You’re shirtless, you realize. No, worse than that. Somebody took a pair of scissors and sliced your lucky shirt into ribbons. All those hours of computer coding and spellcraft, wasted!
No, you tell yourself. Focus: You can mourn your shirt later.
“Have you seen C around?” You ask Fortuna.
“Which one?” Fortuna asks you earnestly.
Good point. You take another look at the Cs standing watch by the door. One of them seems human, while the other has a scaly tail protruding from the waistline of their pants.
“Any one of them’s good,” you say to Fortuna. “Could you tell them to bring me a wheelchair?”
“I’ll lend you my wheelchair, chum!”
You look up. Sarah Mankiller rolls toward you, her hooves planted firmly in her wheelchair’s plastic stirrups. She squeezes her chair brakes and grinds to a stop, popping a wheelie in the middle of the hospital ward. “I don’t need the thing, really,” she explains, resting her hands on the porcelain Chaplin mask in her lap. “But it’s fun to drive around.”

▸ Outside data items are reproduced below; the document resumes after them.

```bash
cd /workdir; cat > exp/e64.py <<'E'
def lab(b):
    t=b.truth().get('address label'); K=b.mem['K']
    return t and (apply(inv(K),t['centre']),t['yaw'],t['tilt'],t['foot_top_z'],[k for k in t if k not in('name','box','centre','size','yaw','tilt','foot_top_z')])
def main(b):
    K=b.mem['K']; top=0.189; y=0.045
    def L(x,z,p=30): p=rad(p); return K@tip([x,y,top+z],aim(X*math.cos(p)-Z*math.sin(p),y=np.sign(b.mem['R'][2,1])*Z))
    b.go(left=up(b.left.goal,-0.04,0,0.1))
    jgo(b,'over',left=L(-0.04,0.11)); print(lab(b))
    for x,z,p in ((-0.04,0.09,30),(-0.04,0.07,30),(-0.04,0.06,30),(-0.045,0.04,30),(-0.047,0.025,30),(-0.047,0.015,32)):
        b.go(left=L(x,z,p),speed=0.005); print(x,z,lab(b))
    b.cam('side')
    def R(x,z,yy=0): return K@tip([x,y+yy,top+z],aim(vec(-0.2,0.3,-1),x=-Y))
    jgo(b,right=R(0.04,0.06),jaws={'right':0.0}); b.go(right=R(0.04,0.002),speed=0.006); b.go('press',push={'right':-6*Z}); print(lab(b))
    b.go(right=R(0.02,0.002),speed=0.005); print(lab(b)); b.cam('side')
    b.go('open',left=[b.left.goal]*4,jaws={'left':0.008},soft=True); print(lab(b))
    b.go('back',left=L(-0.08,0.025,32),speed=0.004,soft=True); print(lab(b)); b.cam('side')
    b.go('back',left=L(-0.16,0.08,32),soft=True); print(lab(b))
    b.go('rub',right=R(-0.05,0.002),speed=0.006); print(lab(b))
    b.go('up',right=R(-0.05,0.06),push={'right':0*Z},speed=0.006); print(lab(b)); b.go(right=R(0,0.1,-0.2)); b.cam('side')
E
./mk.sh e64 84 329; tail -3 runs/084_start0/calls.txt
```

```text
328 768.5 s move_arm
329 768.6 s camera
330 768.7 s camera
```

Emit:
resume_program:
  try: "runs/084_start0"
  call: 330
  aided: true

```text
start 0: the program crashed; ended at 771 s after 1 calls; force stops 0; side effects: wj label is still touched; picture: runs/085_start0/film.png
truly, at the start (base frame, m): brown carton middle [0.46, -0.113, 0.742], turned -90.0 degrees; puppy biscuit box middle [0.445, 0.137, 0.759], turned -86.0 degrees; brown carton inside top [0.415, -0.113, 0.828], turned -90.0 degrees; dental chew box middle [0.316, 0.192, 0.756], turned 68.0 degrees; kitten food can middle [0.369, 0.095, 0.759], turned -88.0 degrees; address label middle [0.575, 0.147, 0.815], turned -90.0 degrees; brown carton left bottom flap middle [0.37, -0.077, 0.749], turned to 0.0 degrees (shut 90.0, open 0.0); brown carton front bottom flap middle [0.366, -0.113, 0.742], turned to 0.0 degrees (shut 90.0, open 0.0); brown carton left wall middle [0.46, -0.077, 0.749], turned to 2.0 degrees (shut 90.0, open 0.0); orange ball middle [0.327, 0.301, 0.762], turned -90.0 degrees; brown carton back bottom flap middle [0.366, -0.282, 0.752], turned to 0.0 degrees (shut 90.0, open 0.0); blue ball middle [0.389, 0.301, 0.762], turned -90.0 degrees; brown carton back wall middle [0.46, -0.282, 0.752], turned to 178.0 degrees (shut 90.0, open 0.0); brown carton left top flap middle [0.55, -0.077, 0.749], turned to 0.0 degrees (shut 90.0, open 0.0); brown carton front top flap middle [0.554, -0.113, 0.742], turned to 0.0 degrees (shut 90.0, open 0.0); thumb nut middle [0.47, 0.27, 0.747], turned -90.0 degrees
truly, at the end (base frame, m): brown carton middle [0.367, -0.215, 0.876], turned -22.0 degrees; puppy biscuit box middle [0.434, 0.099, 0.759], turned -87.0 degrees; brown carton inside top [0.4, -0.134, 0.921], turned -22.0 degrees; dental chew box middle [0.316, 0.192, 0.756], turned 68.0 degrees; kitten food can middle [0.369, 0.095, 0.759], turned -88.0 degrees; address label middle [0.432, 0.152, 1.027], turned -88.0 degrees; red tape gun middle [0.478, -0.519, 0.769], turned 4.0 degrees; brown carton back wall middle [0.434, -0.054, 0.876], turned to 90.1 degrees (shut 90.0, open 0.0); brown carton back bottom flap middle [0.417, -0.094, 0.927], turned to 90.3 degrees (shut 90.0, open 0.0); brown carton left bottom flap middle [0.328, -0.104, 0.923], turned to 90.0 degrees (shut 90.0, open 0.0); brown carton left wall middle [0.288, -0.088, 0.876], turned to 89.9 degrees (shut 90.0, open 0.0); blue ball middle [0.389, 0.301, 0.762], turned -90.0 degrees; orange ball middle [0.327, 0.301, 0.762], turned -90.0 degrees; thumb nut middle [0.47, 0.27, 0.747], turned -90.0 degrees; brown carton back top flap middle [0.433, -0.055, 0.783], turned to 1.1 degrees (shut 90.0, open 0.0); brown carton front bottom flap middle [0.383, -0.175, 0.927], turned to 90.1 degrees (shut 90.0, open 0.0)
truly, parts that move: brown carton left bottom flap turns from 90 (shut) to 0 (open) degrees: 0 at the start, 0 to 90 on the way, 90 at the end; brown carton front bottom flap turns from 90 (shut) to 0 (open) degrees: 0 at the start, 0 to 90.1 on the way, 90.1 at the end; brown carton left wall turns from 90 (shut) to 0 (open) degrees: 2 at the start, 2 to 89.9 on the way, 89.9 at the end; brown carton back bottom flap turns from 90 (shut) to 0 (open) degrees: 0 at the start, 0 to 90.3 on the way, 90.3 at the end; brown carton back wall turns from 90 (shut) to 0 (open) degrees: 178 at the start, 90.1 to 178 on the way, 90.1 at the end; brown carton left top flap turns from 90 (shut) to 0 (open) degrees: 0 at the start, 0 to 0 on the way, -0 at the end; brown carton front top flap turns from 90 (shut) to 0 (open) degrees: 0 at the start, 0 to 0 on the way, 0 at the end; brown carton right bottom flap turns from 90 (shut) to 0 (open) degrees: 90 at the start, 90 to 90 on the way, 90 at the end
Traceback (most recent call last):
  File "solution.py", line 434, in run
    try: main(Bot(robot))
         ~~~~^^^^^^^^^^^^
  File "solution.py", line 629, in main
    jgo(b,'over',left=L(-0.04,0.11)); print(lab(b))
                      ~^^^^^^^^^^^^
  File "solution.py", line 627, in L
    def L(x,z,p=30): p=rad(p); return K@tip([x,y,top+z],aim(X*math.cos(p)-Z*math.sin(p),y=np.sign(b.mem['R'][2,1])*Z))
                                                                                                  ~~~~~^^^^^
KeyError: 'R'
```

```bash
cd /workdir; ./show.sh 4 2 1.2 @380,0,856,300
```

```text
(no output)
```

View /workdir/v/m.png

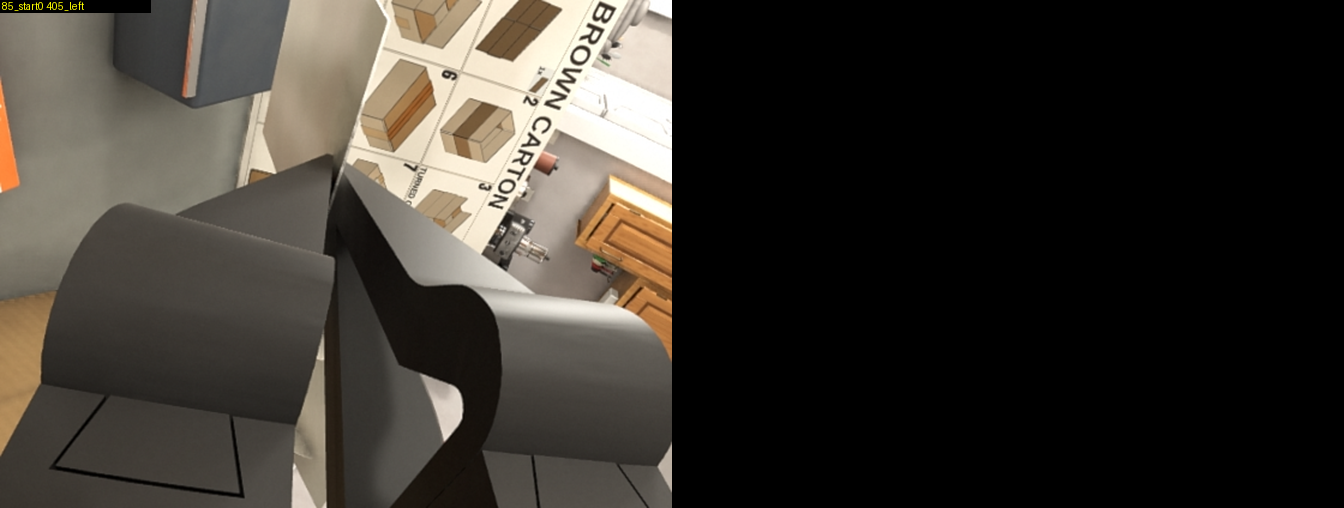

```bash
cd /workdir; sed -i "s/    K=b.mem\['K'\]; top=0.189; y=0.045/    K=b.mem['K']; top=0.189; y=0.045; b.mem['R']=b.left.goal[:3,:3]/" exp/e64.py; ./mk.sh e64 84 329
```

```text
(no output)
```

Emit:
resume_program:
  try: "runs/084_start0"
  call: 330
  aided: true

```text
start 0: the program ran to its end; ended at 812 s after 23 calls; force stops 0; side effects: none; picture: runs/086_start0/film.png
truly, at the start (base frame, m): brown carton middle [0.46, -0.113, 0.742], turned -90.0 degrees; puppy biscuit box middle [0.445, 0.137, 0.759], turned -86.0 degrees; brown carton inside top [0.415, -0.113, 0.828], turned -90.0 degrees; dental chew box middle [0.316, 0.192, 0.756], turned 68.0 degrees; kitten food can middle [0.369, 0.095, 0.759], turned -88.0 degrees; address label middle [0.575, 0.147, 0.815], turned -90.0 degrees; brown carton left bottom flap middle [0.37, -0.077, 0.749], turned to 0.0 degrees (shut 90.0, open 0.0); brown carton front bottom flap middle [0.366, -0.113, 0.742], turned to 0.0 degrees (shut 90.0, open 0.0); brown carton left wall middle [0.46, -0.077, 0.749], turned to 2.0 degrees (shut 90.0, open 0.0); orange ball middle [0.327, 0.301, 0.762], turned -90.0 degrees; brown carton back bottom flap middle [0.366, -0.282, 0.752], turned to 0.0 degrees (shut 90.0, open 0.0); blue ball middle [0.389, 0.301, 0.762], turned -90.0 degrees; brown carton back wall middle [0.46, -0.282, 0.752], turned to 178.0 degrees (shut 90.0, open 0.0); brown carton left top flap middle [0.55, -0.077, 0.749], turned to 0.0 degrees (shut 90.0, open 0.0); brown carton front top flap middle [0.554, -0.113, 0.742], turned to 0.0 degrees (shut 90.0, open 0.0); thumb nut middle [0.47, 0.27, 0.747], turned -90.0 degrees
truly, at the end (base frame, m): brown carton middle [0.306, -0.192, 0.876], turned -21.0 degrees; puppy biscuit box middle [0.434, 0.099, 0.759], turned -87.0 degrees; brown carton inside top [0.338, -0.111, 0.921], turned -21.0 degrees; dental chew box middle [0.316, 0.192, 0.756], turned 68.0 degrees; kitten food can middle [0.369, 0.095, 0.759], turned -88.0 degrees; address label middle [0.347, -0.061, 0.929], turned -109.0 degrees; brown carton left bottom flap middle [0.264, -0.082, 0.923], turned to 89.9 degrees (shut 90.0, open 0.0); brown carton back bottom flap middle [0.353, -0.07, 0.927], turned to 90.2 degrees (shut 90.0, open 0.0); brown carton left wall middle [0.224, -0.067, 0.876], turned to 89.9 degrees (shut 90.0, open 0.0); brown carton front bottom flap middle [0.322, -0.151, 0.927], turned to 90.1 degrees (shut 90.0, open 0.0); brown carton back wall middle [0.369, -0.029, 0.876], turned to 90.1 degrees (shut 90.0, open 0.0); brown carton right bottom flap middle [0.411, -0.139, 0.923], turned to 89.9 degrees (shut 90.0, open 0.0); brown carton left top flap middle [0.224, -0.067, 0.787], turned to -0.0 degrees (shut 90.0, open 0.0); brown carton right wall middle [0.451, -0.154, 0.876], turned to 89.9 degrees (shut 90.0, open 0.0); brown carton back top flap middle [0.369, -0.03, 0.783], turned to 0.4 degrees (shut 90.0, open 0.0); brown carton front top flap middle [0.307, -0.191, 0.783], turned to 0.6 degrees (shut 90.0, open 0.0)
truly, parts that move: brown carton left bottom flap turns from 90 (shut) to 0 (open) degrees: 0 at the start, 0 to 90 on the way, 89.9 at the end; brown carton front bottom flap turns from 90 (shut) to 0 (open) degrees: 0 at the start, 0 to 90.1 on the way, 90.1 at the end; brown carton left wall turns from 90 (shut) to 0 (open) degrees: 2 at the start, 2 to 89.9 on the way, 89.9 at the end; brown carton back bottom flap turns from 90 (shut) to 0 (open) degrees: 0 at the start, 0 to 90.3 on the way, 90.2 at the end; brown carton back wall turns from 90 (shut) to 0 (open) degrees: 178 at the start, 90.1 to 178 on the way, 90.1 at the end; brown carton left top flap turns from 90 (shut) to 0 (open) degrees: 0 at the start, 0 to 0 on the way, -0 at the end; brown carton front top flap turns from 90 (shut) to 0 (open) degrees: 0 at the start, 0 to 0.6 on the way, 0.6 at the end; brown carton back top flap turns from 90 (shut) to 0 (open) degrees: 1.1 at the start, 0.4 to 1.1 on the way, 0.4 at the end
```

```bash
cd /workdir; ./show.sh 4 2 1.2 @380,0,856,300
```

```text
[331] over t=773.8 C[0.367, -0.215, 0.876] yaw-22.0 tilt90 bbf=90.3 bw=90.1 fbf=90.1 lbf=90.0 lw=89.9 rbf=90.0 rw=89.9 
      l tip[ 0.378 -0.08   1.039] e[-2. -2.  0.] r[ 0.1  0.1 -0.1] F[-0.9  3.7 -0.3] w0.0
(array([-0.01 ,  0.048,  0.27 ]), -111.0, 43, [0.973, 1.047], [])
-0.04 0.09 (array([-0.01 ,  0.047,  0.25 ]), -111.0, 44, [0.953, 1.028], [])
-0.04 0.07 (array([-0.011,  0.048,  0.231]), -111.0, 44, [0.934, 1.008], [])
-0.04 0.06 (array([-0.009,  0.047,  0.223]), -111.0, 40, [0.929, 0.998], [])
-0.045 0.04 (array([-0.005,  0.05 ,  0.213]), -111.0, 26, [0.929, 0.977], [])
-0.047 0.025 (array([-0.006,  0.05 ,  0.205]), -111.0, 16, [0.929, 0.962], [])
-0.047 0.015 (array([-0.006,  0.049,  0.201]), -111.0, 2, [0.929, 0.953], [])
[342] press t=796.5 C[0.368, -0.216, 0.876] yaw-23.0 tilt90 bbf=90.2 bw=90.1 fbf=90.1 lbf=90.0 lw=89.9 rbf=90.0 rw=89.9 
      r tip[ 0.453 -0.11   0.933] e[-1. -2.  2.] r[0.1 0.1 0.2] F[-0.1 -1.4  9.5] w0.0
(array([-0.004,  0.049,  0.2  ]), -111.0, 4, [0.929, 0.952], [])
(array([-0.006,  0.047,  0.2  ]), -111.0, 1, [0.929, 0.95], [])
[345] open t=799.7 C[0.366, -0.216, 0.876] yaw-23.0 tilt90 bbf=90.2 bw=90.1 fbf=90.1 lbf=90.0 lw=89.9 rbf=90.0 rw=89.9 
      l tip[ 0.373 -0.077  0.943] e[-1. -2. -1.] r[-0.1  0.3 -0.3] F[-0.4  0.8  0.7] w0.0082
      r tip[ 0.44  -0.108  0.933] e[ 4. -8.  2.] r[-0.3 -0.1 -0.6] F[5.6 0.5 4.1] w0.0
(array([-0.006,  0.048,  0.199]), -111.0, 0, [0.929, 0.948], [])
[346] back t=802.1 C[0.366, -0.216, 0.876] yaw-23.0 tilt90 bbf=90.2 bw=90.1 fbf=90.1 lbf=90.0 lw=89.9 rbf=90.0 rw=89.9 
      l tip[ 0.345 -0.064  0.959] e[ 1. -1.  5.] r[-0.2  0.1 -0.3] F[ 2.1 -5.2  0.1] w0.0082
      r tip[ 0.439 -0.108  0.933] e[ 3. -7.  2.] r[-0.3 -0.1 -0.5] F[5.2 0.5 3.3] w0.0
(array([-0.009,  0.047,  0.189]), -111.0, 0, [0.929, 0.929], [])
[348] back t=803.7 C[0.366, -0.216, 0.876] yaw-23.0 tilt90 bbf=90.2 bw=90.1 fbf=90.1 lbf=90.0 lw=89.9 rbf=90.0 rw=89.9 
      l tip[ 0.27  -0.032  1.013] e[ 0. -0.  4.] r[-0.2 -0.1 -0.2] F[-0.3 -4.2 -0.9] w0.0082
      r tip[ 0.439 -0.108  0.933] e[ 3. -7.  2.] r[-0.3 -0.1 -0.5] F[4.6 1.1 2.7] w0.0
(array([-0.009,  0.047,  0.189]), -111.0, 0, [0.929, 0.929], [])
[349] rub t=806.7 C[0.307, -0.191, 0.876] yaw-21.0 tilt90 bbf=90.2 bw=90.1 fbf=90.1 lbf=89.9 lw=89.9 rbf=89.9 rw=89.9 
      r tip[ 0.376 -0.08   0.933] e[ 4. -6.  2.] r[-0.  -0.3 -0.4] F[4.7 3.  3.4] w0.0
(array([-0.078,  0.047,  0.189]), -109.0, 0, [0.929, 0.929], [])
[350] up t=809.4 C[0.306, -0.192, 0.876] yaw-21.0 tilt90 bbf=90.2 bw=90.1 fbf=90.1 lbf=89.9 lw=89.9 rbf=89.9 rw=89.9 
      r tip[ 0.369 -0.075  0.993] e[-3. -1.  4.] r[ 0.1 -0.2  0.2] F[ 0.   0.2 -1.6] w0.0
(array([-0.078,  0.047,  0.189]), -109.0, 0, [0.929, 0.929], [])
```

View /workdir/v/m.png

“I’ll take it,” you say gladly. “I owe you one.”
You do a double take and stare at the mask the Deer-woman has in her lap. You look up again and things click.
“You’re with the Commune?” You blurt out. You stare into Sarah’s eyes, paying close attention to her left eye. “But you’re…!”
“What?” Sarah says with a chuckle. “A forager? Herbivores can be interested in social change too, you know!” She shakes her head at you ever so slightly, her smile stiff and brittle. “But maybe we should be talking more about you right now, capiche?”
“Capiche!” You say hastily. “Message received.”
Sarah visibly relaxes. “Good,” she says, “because we’ve got a lot to talk about…!”
Cookie the Dog leaps onto Sarah, tag wagging furiously as he tries to sniff and lick her face.
“Agh!” Sarah cries, desperately tugging at the pit bull’s jowls. “Get it off! Get it off!”
“Cookie!” Fortuna screams, voice cracking as she tries to grab her pet. “No! Bad! She’s not food!”